Landtagsabgeordneter Rüth: Modellrechnung soll Klarheit bringen

13.10.2015

„Eine schnelle Problemlösung im Sinne der Kinder ist mir wichtig“, stellte CSU-Landtagsabgeordneter Berthold Rüth gleich zu Beginn des runden Tisches in Erlenbach vor Elternvertretern von Grund- und Mittelschulen aus dem Landkreis klar. Ziel sei es, die Mittelschüler – wie bereits für die gleichaltrigen Realschüler und Gymnasiasten geschehen – wieder mit Netzfahrkarten auszustatten.

„Eine schnelle Problemlösung im Sinne der Kinder ist mir wichtig“, stellte CSU-Landtagsabgeordneter Berthold Rüth gleich zu Beginn des runden Tisches in Erlenbach vor Elternvertretern von Grund- und Mittelschulen aus dem Landkreis klar. Ziel sei es, die Mittelschüler – wie bereits für die gleichaltrigen Realschüler und Gymnasiasten geschehen – wieder mit Netzfahrkarten auszustatten. Im Gegensatz zu den Vorjahren hatte die Verkehrsgesellschaft Untermain (VU) kurz vor Beginn des Schuljahres entschieden, nur noch Fahrscheine zwischen Wohn- und Schulort auszustellen. Die Elternvertreter berichteten dem Landtagsabgeordneten von spürbaren Nachteilen für die Kinder in den ersten Schulwochen.

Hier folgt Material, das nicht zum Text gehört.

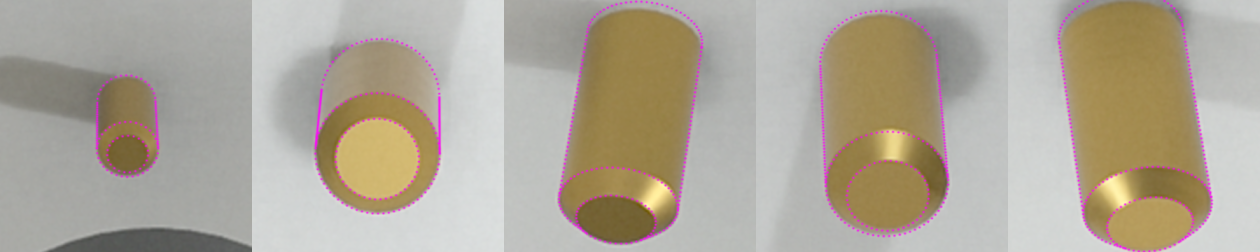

Fahrten zu Exkursionen, Projektarbeiten oder Praktika seien nicht mehr abgedeckt und müssten von den Eltern nun größtenteils privat organisiert und bezahlt werden. Um eine Situationsänderung voran zu bringen, informierte Rüth über einen Gesprächstermin, den er bereits mit dem Nahverkehrsbeauftragten und Vertretern von Landratsamt und Gemeindetag wahrgenommen habe. Demnach soll allen Landkreiskommunen eine Modellrechnung zur Verfügung gestellt werden, wieviel sie der Kauf von Netzfahrkarten für ihre Mittelschüler der Jahrgangsstufen 5 bis 10 jeweils kosten würde. „Es muss zum Schulterschluss mit unseren Bürgermeistern und Gemeinderäten kommen, die Kosten zu übernehmen“, so Rüth. Deshalb sei es wichtig auf die jeweiligen Vertreter der Kommunen und des Bayerischen Gemeindetags zuzugehen. Die Elternsprecher baten Rüth, bis zur Sitzung des Kreisausschusses am 22. Oktober, weiter an einer Lösungsfindung aufgrund der dann vorliegenden, aktuellen Modellrechnungen zu arbeiten. „Erfreulicherweise haben bereits einige Kommunen von sich aus den Kauf der Netzfahrkarten für ihre Mittelschüler beschlossen“, begrüßte Rüth beispielhaft die Entscheidung der Gemeinderäte von Röllbach und Mömlingen.